The illusion of prosperity the original neo-rightists purchased at the less-apparent costs to social welfare, wealth fairness, and global ecosystems duped Canadian voters into supporting economic charlatans like the BC Liberals, Ontario’s “Common Sense Revolution” and the unloved HarperCons for a single majority—the zenith of its tepid popularity never since repeated. O’Toole has seen, after back-to-back diminishments in popular vote, even further erosion since becoming leader—now plumbing depths not seen since Mulroney’s ProgCons, winners of two, back-to-back, record-setting majorities, were torn in two by Bouchard’s Bloc and Manning’s Reform and thrashed to two seats without even official party status.
If it’s O’Toole’s strategy to warn his party to reform or die, he might be on the right track.
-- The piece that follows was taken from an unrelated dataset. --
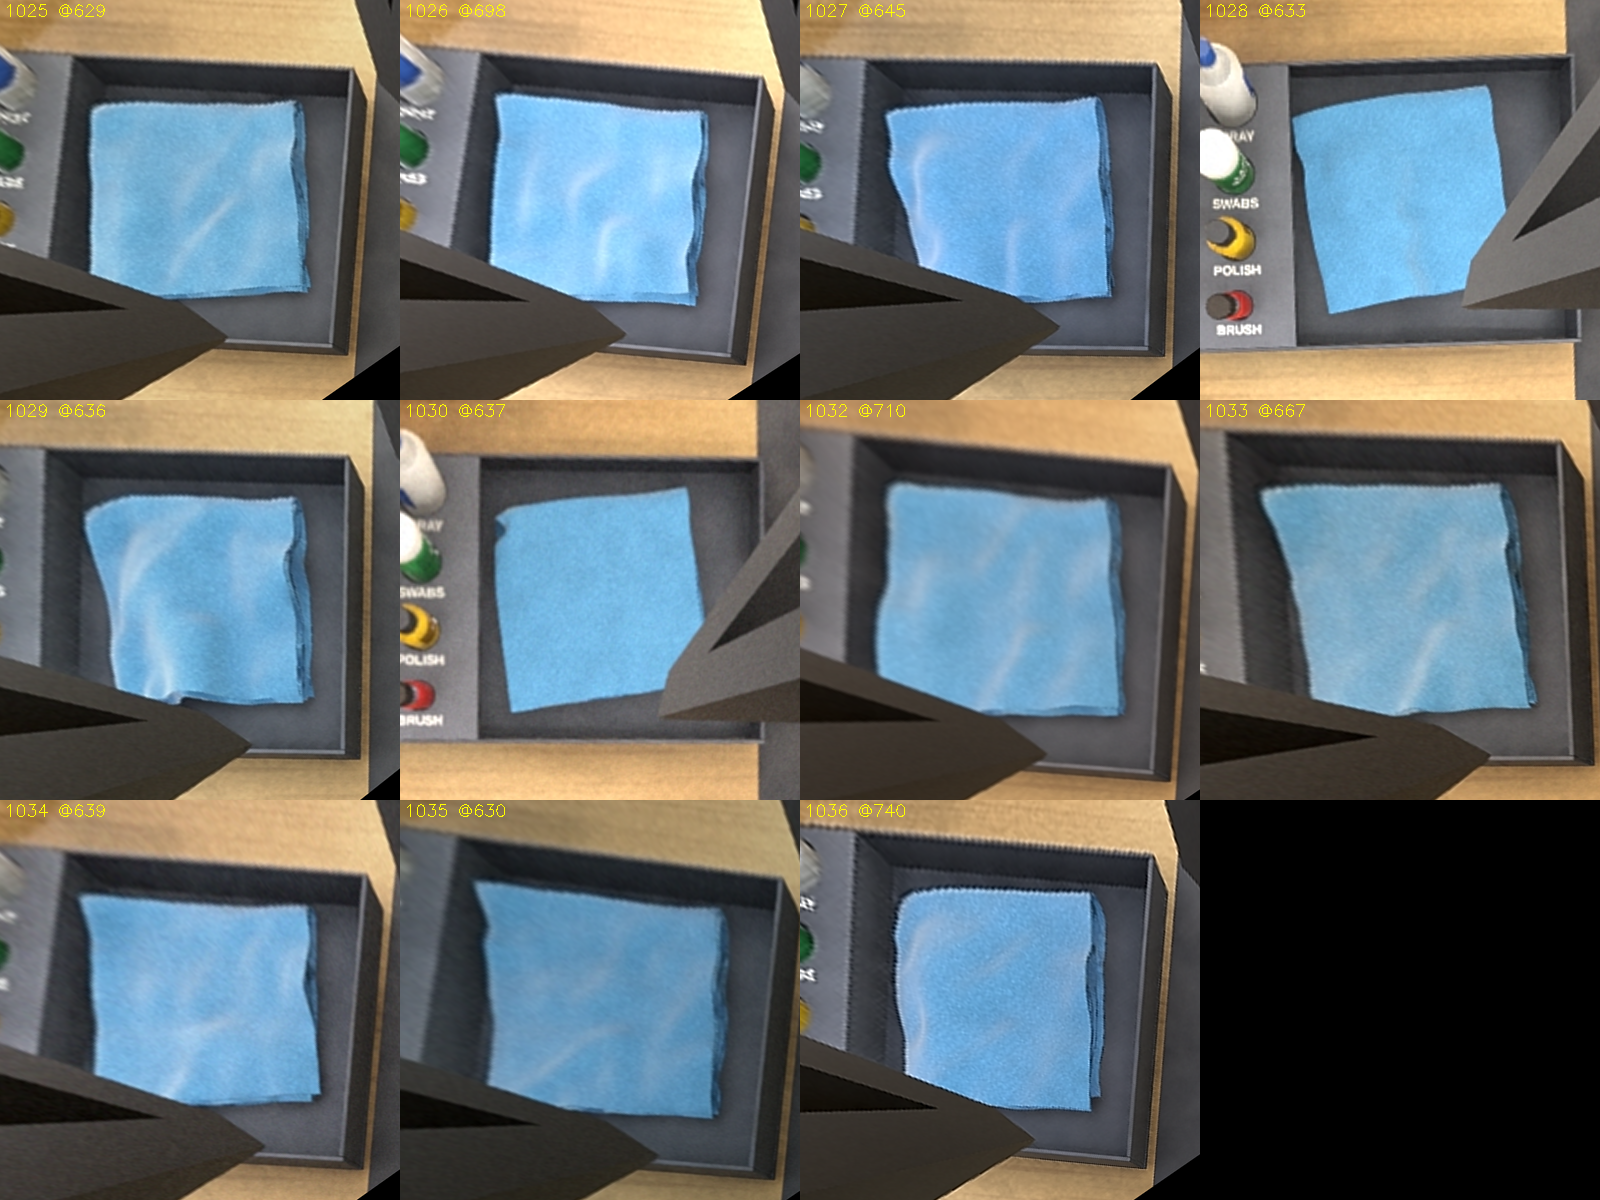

The big problem is, if the CPC gets thrashed as badly as it looks it will, it would, if consistent with traditional Toryism, dump him like a hot potato—just like Dief the Chief, or Andrew Sheer—or even Joe Who. That reaction might be the only thing that keeps this Frankenstein party together.
But, if the CPC fragments completely after the next election, and O’Toole manages to remain leader of, presumably, the more moderate half—which (I’m suggesting) might be a contingency he’s well thought out—then he can begin to rebuild, as I would expect, successfully a moderate Tory party interested in conserving the environment instead of the privileges and subsidies of a dying behemoth (petroleum industry), and contributing constructively to modern polices we need.
It would be the longer road to power than the one he swore was his highest priority (to win power in the next election), perhaps the more difficult medicine many CPCCons don’t want to taste, but a surer path, IMHO, to reforming and rebuilding a constructively contributive Conservative party.
For that is the only way to amputate the extremist factions which powerful interests have cultivated within todays pseudoCon monsters. To ignore this gangrene is to end up like the tRumpublican mess we see writhing in the USA today.
Good luck, Erin: I hope your party gets thrashed and falls apart soon. All the best. Honest!
The Wexit Party (am I alone in thinking that is a childish copycat handle?) is not concerned about the West. It is a set of small-minded ideals emanating from a rump faction of social conservatives and libertarians that reside in Alberta near the Saskatchewan border, which as we all know is the centre of the known universe, right?
Claiming they represent the four western provinces is just plain stupid. If they don't think so, then they need to be challenged to hold a genuine referendum on Alberta separation and see how angry the other three provinces get when lumped in with rural Alberta, and how many hundreds of thousands of people would leave Alberta cities, likely the majority to BC ... which just happens to be located in the West.